Published online by Cambridge University Press: 05 June 2012
Foundations of the social security system
Workers' compensation
Although the origins of the modern social security system have been traced to the poor law of the Elizabethan age, it is sufficient for our purposes (since we are concerned primarily with disability) to look no further back than 1897 when the first Workmen's Compensation Act was passed. In the nineteenth century the tort system rarely provided any compensation to the victim of an industrial injury because of the three defences which the courts had evolved for the protection of employers – namely common employment, denying liability for the negligence of a fellow worker; contributory negligence, denying liability where the worker was partly responsible for their own injuries; and volenti non fit injuria (assumption of risk) which (as then interpreted) denied liability for injuries occurring from a known and obvious risk.
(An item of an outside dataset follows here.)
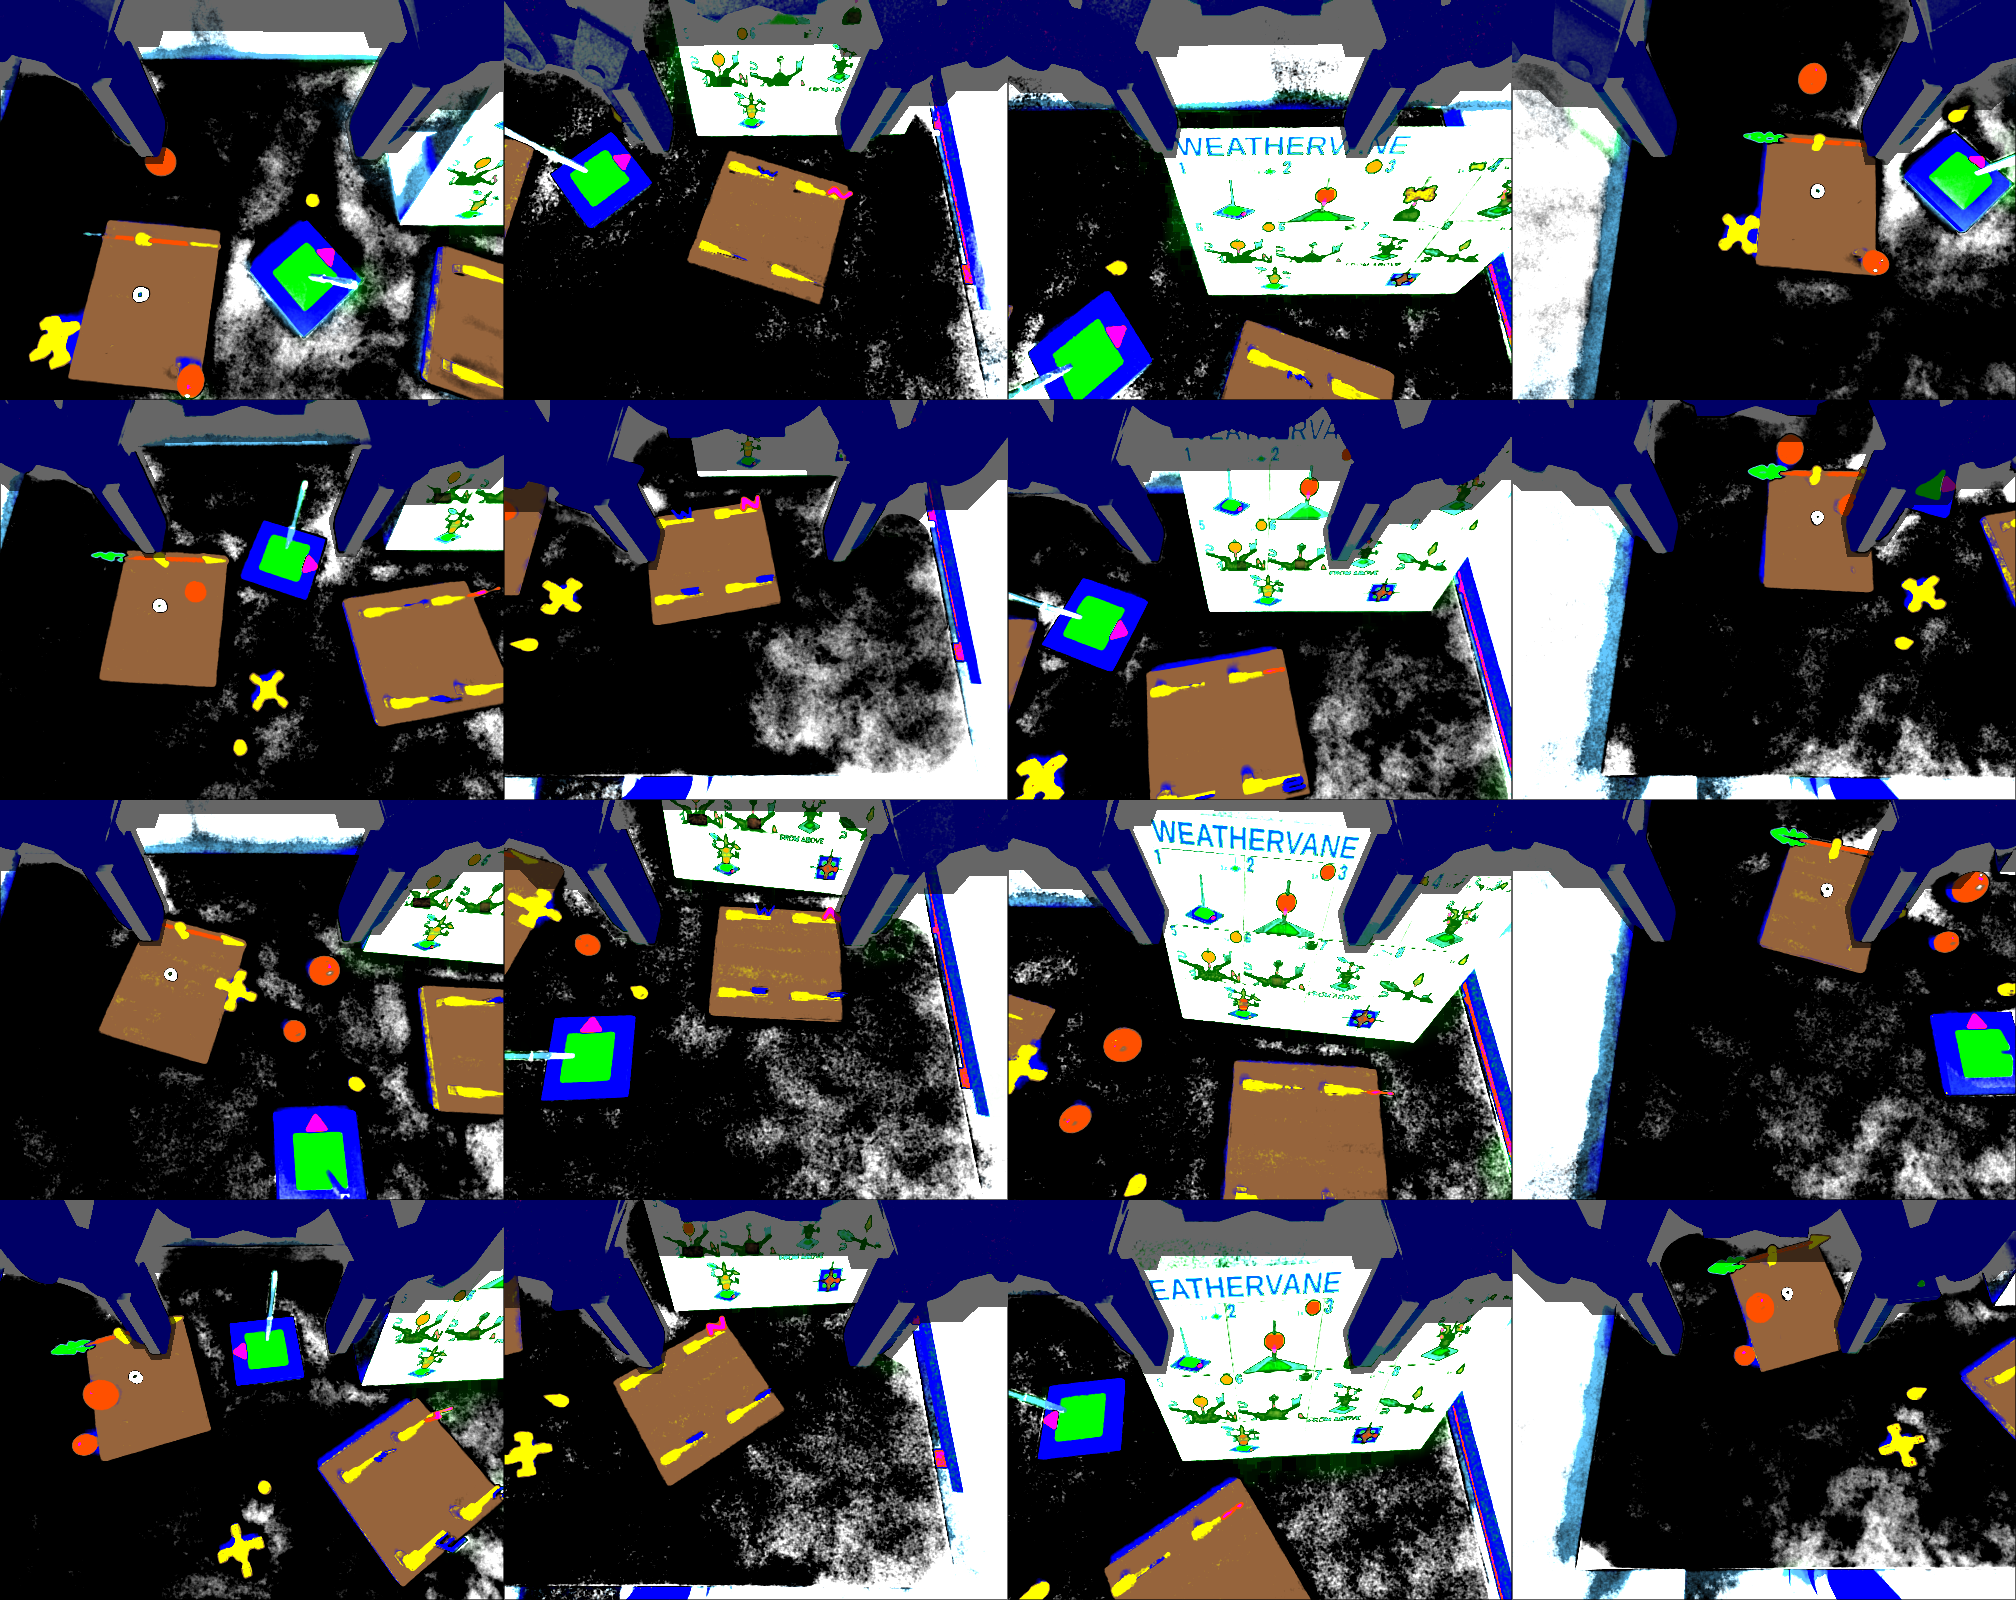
However, in 1880 Parliament passed the Employers' Liability Act, which restricted the scope of the doctrine of common employment; and in 1891 the House of Lords limited the availability of the defence of volenti. Furthermore, between 1878 and 1901 a stream of new factory legislation emerged dealing with the health and safety of workers, and the common law responded with the creation of the action for breach of statutory duty.
But these developments were dwarfed in significance by the enactment in 1897 of the Workmen's Compensation Act, which broke away entirely from the common law principle that liability must be based on fault, and conferred on a worker (orthe worker's dependants) a right to compensation for any accident ‘arising out of and in the course of employment’.